The Bay Area and CBD will have some of the highest rates
JLL Philippines predicts that the Bay Area will see the highest rates thanks to the many resort casinos available. This will continue to drive the demand from South Korean and Mainland Chinese tourists.
We will also see some of the highest rates in the central business district of Makati.
Cebu has a population of around one million and is most well-known for its relaxed atmosphere and beautiful islands. It’s the oldest city in the Philippines and its name derives from the Cebuano word Sibu that means “trade”.
In addition to tourism, Cebu is highly active in maritime trade and manufacturing. For example, 80% of all the ships are built here, making the Philippines the fourth biggest shipbuilder in the world.
Compared to Bali and Phuket, Cebu experiences a shortage of hotel rooms. With continuous demand for new rooms, as many as 5,000 new hotel rooms were planned until 2024.
This plan will be put on hold due to the pandemic. As many as 75% of hospitality workers might lose their jobs in Cebu City, which would be devastating for the industry, of course.
Commercial Property Agents in the Philippines
The Philippines has a developed real estate market and you can find most multinationals operating here.
Some of the most well-known brands are:
- KMC Savills, Inc. (KMC MAG Group)
- Colliers International Philippines
- JLL Philippines
- Santos Knight Frank
- CBRE Philippines
These companies have a long experience of catering to foreign investors and know the local property market.
Asia Property HQ can also help you to identify and connect with sellers of hotels in the Philippines. Simply send a message via the form below and then we will be in touch with you within 24 hours.
Below you can find commonly asked questions and our replies. If there’s anything else you wonder about, feel free to drop a comment below or contact us via email.
How are hotels classified in the Philippines?

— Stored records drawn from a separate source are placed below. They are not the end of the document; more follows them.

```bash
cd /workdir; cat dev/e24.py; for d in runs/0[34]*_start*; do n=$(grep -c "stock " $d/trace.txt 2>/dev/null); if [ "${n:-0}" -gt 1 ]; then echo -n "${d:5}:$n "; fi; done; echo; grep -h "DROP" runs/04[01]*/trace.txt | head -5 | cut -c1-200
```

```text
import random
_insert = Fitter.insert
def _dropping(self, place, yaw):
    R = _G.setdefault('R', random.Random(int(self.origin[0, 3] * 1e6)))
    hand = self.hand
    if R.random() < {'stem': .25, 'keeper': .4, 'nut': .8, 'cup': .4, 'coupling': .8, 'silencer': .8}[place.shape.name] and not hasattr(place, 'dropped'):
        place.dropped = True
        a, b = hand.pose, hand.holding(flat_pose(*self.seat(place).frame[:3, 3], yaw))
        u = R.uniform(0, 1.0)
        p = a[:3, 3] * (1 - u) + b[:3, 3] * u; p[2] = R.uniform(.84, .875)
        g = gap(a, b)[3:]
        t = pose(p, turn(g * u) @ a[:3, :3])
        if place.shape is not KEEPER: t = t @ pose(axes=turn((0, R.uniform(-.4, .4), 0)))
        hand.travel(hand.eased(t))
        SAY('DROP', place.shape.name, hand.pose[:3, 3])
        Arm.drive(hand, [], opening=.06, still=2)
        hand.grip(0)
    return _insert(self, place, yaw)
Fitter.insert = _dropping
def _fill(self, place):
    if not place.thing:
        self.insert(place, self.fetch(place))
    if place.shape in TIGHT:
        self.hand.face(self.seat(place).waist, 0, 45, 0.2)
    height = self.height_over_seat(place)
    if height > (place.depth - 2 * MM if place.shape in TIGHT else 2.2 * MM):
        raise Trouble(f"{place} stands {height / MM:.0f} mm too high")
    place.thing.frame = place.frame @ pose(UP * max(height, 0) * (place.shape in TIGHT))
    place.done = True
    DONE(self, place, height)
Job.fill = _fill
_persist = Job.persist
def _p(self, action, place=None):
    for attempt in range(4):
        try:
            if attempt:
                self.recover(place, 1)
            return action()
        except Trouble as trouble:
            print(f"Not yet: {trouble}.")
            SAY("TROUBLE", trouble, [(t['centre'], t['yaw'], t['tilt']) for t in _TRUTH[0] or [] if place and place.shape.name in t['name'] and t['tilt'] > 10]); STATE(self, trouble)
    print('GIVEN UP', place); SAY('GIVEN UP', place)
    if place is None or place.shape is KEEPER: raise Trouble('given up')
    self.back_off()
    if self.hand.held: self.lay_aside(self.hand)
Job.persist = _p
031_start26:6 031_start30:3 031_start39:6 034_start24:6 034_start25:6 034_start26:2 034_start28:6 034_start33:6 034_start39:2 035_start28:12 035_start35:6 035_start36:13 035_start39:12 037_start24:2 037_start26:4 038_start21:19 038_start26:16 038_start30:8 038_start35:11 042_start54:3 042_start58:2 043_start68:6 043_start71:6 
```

Hotels are classified as follows:
- De Luxe Class
- First Class
- Standard Class
- Economy Class
Different requirements apply and related to the locations, bedroom facilities & furnishings, front office/reception, housekeeping, food & beverage, recreational facilities, and more for the different classifications.
What are the documents needed for hotel accreditations in the Philippines?
Below you can find the general requirements for accreditation of tourism enterprises and frontliners:
- Business License from the Local Government Unit
- SEC Registration Certificate and Articles of Incorporation and its By-Laws
- Notarized List of Names of all Officials and employees (with office designation and Nationality)
- Other documents as deemed necessary by DOT
Can foreigners buy land in the Philippines?
The same as it goes in most other Southeast Asian countries, foreign individuals cannot buy land in the Philippines. Instead, you’re allowed to lease land for up to 75 years.
However, if you set up a local company and appoint a nominee you’re capable of acquiring land.